St. Paul said it to the church in Rome in the epistle we read today: “just as Christ was raised from the dead by the glory of the Father, so we too might walk in newness of life.” Jesus always lived in the fullness of life, never fearing the forces of death. We are often fearful. Even at the end of the Gospel of Mark, the women fled in terror and spoke to no one, because they were afraid. But our loving and indulgent God, looks at them with mercy—No. Don’t be afraid, go where Jesus calls you, to Galilee, perhaps, and live life with him, don’t be enslaved by the forces of death.
“The death he died, he died to sin, once for all; but the life he lives, he lives to God.” It takes courage to live life rather than being seduced and intimidated by the forces of death. It is seductive to think that we can protect ourselves or our families by being armed, or behind gates, or to somehow compile enough wealth so that we don’t have to deal with other people—especially THOSE other people. The forces of death use fear to push people apart, increase anger and anxiety. The forces of death tell us never to be vulnerable or to trust…people follow that counsel, and life is impoverished, and our country is torn apart. The hope of abundant life for everyone in our world is traded in for impoverished pursuit of plentiful wealth for me and mine—bought by servitude to those who seek and hold power who represent the powers of death.
It may be that some will dismiss this—“How could we change? We can’t afford to do anything but go along and get along. We have to keep ourselves safe.” Jesus could not afford anything and did not keep himself safe, yet he is the one who is alive. I have lived a while in the grown-up world, and I have seen plenty of fear, and plenty of people accommodating to power, and seeking to ingratiate themselves to the powerful. I’ve seen institutions collapse through pursuing the fantasy that the rich and powerful will save them rather than having the courage to pursue their life-giving mission.

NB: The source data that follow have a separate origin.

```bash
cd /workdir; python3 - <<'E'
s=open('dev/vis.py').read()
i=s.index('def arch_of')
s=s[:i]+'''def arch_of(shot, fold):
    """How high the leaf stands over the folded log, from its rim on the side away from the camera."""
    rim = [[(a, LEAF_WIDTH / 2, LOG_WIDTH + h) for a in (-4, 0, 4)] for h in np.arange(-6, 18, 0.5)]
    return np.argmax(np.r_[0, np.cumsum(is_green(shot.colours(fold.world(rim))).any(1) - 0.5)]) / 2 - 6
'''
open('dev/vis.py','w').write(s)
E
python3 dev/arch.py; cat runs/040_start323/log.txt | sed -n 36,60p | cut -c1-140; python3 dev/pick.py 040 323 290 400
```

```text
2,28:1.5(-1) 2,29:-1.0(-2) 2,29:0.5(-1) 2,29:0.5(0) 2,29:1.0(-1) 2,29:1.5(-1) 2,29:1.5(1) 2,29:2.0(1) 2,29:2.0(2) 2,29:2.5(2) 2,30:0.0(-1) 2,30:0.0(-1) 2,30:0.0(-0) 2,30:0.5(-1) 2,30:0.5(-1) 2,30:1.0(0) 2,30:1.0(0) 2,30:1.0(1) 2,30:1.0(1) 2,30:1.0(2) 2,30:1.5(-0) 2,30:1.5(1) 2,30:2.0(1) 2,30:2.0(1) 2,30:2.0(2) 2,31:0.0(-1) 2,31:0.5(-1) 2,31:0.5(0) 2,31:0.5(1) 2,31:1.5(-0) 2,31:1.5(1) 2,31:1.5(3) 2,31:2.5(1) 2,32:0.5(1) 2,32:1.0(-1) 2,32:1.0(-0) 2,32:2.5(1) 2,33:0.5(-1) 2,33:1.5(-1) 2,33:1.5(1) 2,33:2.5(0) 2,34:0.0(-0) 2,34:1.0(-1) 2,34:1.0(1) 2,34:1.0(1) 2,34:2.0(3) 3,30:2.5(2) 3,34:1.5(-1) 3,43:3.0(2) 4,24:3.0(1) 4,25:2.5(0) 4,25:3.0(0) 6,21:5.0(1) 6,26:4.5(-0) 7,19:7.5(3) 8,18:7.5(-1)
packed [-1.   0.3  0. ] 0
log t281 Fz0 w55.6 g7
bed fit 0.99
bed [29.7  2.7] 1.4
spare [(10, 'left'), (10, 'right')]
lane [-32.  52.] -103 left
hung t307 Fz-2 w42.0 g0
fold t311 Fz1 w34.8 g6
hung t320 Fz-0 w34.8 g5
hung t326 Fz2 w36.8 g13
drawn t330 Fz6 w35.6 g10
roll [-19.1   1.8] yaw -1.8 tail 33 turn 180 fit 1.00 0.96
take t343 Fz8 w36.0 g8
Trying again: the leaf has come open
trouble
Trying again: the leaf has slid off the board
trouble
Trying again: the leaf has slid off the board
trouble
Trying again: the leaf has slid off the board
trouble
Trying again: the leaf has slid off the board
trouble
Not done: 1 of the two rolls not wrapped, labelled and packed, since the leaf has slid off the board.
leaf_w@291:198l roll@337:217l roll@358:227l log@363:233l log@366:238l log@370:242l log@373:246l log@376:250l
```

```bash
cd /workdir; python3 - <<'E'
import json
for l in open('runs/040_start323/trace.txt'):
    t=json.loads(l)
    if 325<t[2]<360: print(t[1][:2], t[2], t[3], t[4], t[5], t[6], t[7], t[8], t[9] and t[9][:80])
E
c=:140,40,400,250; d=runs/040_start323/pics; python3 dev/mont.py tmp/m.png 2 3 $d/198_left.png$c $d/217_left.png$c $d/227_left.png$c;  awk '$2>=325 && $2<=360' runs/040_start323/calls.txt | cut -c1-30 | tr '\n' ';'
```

The Resurrection is confusing and hard to understand. It has always been so: the Gospel accounts of Jesus’ appearances tell us that the people who saw Jesus often didn’t recognize him, or were fearful or confused. So it is not a problem of being “modern” that makes the resurrection a challenge, it is a problem of fear and being confused by the power of death around us. If we are fearful, we are in good company, but we are called to leave aside the noise of the powers of death and turn to reality, the reality of life in God.
The resurrection of Christ is the only hard-headed, real-world reality that there is. For the truth underlying our universe, if there is any truth or meaning worth having—the truth is that life is what endures, life is what has meaning. The God who raised Jesus, did so in the midst of tough economic, social, and political circumstances. Jesus did not ignore those circumstances, but confronted them, well aware of what would happen. He was the only one on any side who was realistic about that. He chose to affirm life, and death did what it could, it did what it does—death ended Jesus’ earthly life—yet God raised Jesus from the dead. That is far more realistic than self-pity or fearfulness. Jesus met the disciples in Galilee, where he preached the Kingdom of God, healed the sick, fed the hungry, cast out demons and the forces of death. The Christians proclaimed that. Paul, whose writings are the earliest of the New Testament said it thus:
We know that Christ, being raised from the dead, will never, die again; death no longer has dominion over him. The death he died, he died to sin, once for all; but the life he lives, he lives to God. So you also must consider yourselves dead to sin and alive to God in Christ Jesus.
Christ is risen, the God of Life has raised him and blessed us as he has from the beginning. Our praises join with the praises of Israel; let us conclude in prayer in the words of our psalm of Israel:
The Lord is my strength and my song, and he has become my salvation.
There is a sound of exultation and victory in the tents of the righteous.
The right hand of the Lord has triumphed!
The right hand of the Lord is exalted!
The right hand of the Lord has triumphed!”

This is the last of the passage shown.